Good times, good times.
Where urban Australians get the opportunity to significantly reduce their standard of living for a while
I’m off to an Aboriginal Cultural Heritage Act workshop to learn how turning our back on science, common law, the Magna Carta, freehold title etc and granting a deliberately hermetic caste of swindlers unlimited access to our farmland and agricultural production is going to deliver absolution to the Horrors of Colonialism.
I’ll let you know how the non-urban Australians get along, we’re up against the wall first.

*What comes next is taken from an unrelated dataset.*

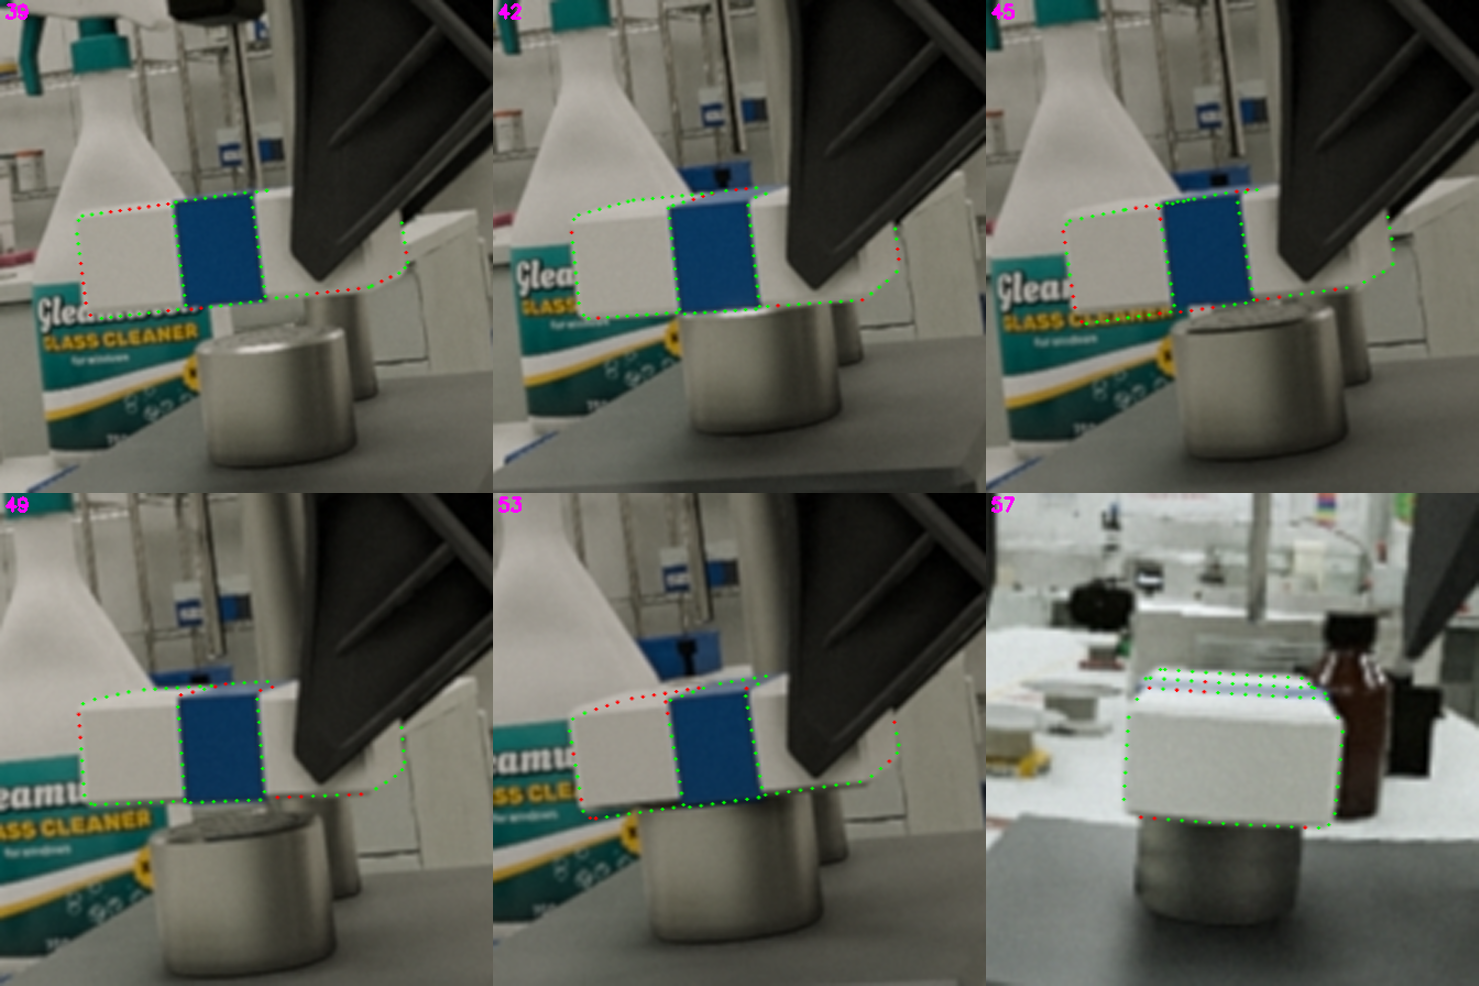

Crikey! That tweet by Rudd is so weird I was sure it was a parody Twitter account. I’m still not convinced it isn’t a parody account.
What-a-wanker.
Champagne comedy- the fact I had to double check adds to the belly laugh.
Cats called “Ching Ching” and “Me Me Me” were perfect
Chris Bowen getting pushback on his nuclear energy lies.
But Bowen gets support from the usual suspects.
Dr Faustus> Sadly it looks like a decade or two of learning the hard way regarding destruction of a productive, modern economy by the Voice && Net Zero climate policies. I don’t see anything but complete failure changing peoples minds.
Residency Visa Received
Bruce in WA> You had some very cool forms of kids weaponry indeed. We tried slingshots, bolt bombs, exploding hairspray cans at the local rubbish dump, molotov bottles. Tell my sons about this kind of play and they don’t believe it. 😉
Sfw we’ve all heard the same anecdote. With you it struck a cord. I thought it it funny. You didn’t laugh. It’ll make you go blind, so I’ve heard.
Good luck rickw. My nephew lives there. Runs 3 Architecture offices overseas from there.
Quite right Kamala.
ZK2A kruddy is a Doctor, dontcha know!
DrF I hope you have something to keep the brain going in retirement. I’ve seen too many fall apart with a lack of interest in anything but work related subjects. Wife’s Granddad was MD of a large Stock Co. After retirement nobody paid attention to him as beforehand he ruled the roost. Depression set in rapidly. Physically in great nick, mentally he didn’t know what to do.